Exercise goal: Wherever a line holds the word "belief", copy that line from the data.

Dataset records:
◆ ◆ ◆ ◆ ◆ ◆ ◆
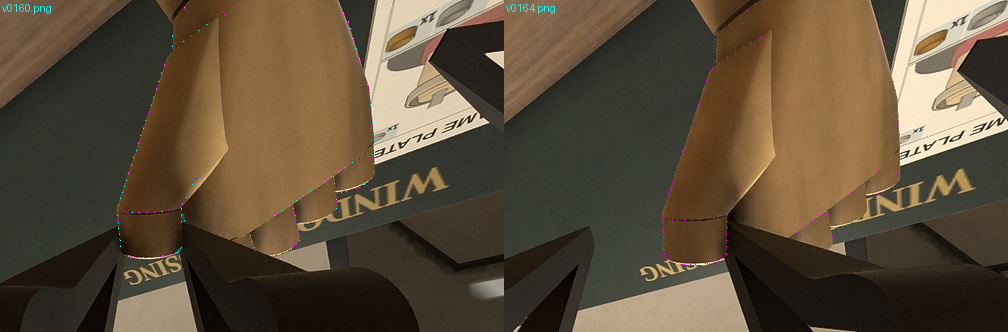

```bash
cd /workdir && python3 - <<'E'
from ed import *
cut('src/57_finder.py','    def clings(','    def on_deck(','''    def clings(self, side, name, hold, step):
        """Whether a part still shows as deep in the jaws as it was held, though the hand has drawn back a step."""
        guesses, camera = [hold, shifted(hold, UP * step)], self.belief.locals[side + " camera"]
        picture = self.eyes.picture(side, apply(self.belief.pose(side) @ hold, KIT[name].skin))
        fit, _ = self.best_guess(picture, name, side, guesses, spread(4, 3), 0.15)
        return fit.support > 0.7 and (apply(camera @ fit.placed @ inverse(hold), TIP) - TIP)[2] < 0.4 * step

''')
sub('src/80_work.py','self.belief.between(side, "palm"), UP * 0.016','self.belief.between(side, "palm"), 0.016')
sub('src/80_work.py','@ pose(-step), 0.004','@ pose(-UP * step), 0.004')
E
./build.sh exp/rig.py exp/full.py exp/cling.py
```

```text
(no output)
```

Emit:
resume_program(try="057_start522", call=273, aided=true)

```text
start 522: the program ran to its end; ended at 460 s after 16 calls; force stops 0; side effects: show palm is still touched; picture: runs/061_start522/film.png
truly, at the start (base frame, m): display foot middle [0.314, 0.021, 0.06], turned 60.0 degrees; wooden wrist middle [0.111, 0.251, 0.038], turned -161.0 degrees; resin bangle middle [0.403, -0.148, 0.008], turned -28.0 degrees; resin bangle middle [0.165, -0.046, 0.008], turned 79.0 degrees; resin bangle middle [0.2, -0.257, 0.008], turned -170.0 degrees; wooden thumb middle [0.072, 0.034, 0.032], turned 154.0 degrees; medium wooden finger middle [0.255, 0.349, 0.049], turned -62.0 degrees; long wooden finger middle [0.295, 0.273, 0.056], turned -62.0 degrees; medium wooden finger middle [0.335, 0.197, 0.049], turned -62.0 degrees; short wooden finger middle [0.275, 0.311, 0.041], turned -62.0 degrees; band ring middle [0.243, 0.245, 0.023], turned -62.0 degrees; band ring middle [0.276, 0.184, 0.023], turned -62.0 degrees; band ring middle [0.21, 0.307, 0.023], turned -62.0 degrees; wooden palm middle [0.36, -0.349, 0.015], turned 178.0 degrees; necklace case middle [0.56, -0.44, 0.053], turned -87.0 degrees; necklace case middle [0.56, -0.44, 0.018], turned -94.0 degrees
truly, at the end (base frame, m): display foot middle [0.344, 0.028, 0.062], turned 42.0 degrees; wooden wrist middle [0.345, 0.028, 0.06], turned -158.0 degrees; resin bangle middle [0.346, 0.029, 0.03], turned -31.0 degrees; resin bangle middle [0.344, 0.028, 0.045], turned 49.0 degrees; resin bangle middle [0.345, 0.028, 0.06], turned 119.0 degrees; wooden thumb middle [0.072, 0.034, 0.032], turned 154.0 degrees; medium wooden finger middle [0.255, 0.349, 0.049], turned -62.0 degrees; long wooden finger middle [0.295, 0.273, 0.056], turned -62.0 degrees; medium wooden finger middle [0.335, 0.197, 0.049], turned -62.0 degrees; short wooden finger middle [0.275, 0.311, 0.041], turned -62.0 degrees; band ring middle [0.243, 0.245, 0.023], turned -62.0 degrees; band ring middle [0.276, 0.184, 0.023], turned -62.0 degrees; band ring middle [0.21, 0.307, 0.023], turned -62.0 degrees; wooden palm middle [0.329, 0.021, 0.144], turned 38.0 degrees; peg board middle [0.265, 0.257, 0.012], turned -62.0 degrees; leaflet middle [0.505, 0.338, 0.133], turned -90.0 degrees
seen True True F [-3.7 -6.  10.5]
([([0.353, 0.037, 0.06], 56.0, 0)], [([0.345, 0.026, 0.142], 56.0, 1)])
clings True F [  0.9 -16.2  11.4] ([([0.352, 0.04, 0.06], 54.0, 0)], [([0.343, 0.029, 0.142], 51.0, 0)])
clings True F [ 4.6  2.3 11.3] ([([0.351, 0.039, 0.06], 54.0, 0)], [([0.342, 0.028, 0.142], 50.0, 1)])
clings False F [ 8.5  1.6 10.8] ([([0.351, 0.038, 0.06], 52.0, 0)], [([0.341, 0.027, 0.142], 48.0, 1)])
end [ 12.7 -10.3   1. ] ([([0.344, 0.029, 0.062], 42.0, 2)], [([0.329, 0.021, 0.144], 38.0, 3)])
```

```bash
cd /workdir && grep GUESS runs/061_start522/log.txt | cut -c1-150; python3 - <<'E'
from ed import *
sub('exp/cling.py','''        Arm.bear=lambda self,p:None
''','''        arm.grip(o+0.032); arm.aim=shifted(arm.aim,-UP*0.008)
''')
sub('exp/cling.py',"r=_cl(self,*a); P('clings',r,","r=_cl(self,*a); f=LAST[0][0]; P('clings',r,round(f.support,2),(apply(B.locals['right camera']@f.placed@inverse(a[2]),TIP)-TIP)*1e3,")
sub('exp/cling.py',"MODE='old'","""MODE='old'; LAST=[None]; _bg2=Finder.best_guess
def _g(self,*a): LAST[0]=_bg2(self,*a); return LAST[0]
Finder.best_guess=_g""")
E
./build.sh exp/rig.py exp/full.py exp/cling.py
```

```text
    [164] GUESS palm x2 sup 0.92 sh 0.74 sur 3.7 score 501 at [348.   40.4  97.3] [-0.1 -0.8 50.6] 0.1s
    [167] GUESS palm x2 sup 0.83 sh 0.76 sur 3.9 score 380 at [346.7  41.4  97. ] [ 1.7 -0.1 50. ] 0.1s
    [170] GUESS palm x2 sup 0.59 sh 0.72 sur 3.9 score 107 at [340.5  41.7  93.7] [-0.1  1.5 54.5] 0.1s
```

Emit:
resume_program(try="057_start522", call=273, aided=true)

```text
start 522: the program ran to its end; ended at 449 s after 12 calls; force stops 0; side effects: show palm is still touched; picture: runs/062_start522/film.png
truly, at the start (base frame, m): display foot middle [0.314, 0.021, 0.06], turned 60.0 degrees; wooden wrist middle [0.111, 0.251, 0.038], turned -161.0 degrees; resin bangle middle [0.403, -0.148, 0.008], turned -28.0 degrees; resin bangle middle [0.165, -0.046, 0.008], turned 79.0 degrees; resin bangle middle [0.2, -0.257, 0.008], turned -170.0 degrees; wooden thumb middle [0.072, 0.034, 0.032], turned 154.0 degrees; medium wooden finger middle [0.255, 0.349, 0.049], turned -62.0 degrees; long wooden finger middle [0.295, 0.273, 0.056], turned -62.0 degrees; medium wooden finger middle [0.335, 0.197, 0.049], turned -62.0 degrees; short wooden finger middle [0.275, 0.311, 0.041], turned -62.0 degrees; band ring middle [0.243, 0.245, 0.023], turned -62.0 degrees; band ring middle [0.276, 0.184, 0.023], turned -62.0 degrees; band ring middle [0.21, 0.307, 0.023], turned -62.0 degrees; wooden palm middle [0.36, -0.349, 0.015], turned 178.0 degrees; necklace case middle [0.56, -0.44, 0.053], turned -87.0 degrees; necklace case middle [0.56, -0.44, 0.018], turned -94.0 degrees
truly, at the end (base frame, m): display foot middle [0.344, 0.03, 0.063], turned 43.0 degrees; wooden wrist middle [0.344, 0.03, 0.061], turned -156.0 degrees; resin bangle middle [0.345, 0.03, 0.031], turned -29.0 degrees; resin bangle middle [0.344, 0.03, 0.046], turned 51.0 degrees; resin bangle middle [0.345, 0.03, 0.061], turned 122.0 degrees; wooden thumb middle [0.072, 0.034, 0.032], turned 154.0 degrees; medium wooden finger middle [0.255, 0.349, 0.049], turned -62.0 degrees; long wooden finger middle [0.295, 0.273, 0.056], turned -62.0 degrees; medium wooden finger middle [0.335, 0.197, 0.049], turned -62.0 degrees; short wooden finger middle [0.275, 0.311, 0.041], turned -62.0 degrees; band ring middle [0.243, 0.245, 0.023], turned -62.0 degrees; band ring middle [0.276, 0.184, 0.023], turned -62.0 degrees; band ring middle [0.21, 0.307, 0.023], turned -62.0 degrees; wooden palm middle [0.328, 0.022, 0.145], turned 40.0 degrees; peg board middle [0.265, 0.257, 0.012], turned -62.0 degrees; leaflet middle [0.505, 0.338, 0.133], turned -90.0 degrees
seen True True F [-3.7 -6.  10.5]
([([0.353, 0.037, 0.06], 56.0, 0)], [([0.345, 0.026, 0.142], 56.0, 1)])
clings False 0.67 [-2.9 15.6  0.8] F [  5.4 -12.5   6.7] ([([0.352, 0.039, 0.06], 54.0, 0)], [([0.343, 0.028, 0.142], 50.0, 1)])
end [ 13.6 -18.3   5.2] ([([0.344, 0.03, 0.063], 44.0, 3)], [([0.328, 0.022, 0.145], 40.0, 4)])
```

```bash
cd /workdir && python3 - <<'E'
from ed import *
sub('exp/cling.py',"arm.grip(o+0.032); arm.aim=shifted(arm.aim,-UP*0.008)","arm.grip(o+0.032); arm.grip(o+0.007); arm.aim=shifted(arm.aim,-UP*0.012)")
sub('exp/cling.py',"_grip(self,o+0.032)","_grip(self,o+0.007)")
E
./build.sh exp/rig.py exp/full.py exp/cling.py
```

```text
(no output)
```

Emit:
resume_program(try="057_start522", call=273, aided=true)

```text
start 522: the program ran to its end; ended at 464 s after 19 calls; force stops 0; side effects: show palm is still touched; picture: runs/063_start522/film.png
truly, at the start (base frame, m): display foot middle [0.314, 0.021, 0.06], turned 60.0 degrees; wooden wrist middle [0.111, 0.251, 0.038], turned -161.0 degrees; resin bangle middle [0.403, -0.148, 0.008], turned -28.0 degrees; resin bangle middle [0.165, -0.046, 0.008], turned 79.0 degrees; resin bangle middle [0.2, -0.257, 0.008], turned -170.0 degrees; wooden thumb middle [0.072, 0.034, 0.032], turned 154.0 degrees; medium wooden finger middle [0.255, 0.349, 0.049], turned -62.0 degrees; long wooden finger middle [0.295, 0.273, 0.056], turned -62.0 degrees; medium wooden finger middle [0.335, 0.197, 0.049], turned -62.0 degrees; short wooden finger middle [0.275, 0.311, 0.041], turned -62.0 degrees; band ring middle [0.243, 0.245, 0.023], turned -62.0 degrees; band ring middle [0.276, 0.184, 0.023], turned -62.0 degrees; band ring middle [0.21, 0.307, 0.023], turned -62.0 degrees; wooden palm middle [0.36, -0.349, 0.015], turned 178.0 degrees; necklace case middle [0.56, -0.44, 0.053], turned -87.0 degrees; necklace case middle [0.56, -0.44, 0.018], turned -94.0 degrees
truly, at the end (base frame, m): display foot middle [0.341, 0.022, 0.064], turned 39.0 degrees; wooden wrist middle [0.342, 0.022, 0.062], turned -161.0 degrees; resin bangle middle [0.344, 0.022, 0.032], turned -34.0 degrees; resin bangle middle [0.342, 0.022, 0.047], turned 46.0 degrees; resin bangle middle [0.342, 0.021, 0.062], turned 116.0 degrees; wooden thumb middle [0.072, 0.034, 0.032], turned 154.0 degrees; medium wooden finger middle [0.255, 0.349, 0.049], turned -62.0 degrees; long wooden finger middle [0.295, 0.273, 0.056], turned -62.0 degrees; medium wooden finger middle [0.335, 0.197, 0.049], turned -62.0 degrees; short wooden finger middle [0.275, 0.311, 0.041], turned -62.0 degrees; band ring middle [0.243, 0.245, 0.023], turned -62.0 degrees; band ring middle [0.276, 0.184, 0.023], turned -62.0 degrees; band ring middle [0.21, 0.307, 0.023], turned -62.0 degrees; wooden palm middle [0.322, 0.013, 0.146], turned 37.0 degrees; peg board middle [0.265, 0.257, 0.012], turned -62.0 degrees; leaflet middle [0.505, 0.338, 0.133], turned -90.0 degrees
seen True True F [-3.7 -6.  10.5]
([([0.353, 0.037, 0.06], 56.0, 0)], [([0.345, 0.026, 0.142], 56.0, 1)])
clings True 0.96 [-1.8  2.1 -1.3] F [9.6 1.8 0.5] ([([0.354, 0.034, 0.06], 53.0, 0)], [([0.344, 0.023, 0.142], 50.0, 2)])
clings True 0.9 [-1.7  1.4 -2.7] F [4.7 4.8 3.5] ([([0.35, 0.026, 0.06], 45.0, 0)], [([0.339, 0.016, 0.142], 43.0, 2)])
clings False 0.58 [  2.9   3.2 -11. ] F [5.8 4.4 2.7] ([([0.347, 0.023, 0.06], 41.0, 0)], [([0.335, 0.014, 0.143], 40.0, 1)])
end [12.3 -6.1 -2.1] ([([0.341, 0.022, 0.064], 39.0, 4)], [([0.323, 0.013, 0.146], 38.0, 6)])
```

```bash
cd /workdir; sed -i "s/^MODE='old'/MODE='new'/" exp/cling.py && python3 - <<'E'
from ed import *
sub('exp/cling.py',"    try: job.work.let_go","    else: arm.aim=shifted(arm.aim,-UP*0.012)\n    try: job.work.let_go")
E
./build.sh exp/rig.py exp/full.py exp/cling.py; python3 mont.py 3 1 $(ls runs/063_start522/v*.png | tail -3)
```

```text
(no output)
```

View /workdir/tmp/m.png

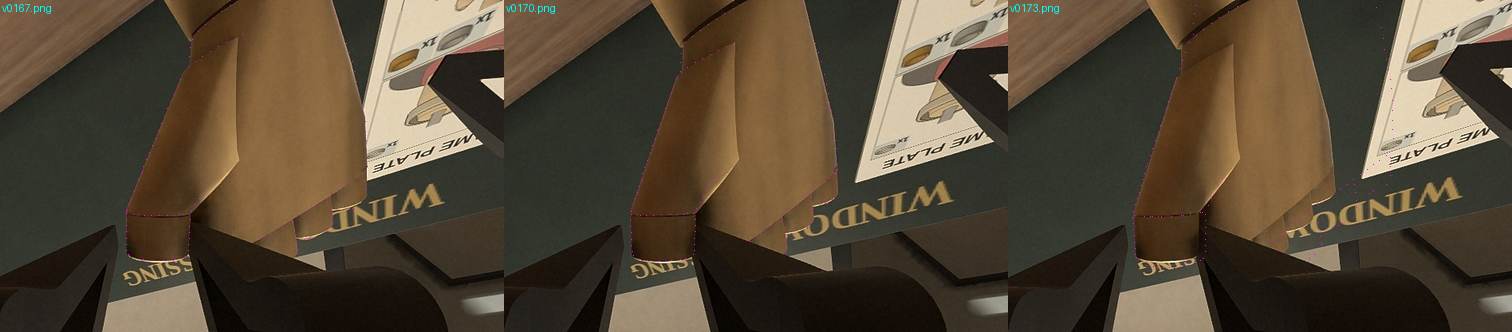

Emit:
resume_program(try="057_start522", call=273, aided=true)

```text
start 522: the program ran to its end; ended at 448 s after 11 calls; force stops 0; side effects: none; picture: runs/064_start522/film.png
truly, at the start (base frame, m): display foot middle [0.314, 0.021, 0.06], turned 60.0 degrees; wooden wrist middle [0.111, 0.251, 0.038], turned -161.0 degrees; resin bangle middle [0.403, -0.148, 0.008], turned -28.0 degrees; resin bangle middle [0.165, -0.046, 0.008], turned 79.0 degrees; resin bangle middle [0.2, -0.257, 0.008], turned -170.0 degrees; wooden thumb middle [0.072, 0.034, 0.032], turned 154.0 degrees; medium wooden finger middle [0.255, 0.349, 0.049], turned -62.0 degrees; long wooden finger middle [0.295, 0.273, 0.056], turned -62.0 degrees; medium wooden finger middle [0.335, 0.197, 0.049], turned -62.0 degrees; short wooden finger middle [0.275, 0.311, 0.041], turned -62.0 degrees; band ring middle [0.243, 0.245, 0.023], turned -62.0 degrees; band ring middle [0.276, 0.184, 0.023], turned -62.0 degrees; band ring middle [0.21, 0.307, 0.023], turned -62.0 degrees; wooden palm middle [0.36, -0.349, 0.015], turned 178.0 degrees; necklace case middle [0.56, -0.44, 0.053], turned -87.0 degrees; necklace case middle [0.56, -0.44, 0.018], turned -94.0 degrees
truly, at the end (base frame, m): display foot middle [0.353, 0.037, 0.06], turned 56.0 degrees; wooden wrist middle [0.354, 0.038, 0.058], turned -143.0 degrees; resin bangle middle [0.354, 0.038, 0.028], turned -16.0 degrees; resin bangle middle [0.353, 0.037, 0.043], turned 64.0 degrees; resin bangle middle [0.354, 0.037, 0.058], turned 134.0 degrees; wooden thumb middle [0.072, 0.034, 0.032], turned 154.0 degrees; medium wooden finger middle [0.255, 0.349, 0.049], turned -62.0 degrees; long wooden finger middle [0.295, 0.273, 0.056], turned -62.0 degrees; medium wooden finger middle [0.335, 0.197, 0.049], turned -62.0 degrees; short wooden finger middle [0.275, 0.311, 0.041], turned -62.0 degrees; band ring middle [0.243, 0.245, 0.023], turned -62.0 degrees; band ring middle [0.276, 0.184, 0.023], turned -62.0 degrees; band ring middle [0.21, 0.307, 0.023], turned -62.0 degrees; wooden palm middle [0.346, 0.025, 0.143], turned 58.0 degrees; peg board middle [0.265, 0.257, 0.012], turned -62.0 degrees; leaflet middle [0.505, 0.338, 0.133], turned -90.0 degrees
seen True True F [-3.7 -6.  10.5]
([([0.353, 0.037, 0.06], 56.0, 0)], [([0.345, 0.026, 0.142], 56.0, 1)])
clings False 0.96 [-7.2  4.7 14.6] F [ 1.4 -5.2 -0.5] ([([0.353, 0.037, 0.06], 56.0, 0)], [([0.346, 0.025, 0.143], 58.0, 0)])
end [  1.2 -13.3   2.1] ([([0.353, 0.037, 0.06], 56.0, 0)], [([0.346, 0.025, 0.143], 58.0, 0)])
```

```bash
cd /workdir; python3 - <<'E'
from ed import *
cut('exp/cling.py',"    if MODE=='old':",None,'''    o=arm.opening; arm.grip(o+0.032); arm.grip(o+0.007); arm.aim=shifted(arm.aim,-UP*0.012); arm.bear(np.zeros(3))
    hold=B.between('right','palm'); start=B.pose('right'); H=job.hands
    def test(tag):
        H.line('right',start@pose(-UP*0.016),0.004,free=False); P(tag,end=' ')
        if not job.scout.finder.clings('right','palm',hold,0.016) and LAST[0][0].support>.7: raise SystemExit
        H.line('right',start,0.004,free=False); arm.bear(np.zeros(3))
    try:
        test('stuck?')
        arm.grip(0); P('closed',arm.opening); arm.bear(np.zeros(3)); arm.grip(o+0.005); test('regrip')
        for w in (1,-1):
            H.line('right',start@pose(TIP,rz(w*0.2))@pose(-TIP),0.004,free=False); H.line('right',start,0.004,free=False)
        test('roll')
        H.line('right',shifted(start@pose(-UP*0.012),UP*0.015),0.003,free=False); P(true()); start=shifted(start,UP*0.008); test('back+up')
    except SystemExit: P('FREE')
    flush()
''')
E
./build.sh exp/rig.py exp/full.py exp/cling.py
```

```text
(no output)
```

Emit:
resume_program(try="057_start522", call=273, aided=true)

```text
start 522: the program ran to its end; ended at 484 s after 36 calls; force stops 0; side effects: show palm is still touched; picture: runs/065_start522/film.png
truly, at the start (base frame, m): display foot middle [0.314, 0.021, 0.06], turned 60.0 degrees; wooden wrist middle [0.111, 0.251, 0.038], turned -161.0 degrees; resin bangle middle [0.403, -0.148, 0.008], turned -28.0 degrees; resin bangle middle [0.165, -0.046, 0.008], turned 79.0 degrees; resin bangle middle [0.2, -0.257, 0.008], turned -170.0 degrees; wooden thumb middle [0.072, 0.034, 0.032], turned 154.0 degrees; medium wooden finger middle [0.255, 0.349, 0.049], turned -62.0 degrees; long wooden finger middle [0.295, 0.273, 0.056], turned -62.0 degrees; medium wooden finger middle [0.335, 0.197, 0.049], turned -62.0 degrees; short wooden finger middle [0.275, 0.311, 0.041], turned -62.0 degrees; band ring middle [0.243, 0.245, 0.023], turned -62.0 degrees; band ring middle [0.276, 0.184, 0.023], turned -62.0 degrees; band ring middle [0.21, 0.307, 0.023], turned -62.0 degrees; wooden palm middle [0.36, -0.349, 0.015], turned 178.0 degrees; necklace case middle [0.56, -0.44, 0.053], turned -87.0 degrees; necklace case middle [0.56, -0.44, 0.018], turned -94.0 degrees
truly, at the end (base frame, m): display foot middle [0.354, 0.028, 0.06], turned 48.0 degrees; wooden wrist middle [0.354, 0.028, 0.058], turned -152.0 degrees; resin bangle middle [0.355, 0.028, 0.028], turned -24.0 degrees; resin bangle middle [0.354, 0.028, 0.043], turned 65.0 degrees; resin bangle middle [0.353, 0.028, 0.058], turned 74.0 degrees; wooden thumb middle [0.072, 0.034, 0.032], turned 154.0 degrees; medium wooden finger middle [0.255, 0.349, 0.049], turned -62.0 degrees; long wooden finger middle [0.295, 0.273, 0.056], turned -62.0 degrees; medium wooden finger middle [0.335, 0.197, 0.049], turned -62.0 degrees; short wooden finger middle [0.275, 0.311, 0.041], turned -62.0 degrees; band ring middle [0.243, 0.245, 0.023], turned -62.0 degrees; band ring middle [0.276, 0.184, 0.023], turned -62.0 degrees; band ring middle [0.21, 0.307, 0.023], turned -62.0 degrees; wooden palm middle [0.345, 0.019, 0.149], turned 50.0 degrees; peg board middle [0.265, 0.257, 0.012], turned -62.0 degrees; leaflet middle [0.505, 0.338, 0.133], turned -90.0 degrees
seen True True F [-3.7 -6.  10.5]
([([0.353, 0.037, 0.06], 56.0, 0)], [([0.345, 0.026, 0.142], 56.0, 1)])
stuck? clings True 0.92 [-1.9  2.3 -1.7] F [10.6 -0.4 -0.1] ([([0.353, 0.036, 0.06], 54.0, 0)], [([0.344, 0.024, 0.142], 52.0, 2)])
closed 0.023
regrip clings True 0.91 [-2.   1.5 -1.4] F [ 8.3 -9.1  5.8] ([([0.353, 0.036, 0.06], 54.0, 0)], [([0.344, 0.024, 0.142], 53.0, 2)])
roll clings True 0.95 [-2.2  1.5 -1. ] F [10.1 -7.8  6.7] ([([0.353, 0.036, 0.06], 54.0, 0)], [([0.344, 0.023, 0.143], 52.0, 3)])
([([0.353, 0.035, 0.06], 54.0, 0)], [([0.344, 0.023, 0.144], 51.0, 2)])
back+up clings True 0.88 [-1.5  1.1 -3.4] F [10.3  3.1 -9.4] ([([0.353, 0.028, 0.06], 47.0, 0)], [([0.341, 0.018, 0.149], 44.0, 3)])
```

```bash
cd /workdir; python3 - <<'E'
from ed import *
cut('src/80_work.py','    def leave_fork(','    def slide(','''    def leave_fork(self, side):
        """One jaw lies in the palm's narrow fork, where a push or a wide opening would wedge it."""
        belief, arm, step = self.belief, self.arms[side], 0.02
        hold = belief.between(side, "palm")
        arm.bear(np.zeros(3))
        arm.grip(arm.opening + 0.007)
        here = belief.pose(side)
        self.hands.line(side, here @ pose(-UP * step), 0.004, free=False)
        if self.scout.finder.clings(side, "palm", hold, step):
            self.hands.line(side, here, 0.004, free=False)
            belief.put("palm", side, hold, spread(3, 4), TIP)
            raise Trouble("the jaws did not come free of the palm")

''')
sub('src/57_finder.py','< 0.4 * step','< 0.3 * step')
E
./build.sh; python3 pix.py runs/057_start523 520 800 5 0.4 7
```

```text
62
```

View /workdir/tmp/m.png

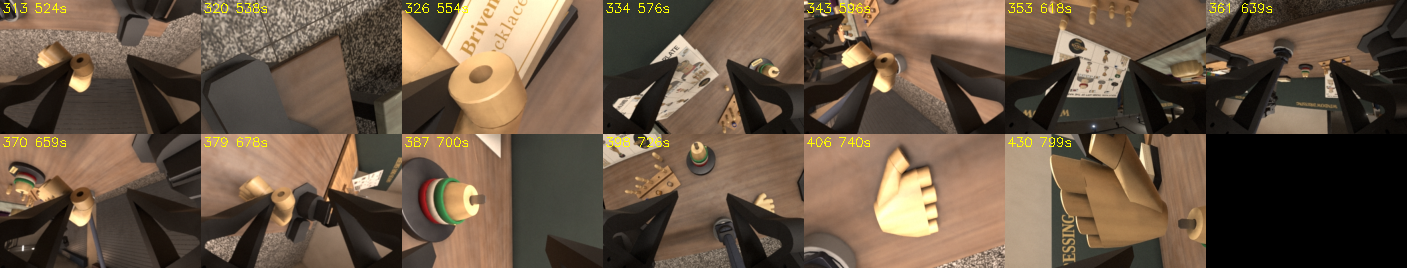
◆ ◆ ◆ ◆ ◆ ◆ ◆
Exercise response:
        guesses, camera = [hold, shifted(hold, UP * step)], self.belief.locals[side + " camera"]
        picture = self.eyes.picture(side, apply(self.belief.pose(side) @ hold, KIT[name].skin))
sub('src/80_work.py','self.belief.between(side, "palm"), UP * 0.016','self.belief.between(side, "palm"), 0.016')
        belief, arm, step = self.belief, self.arms[side], 0.02
        hold = belief.between(side, "palm")
        here = belief.pose(side)
            belief.put("palm", side, hold, spread(3, 4), TIP)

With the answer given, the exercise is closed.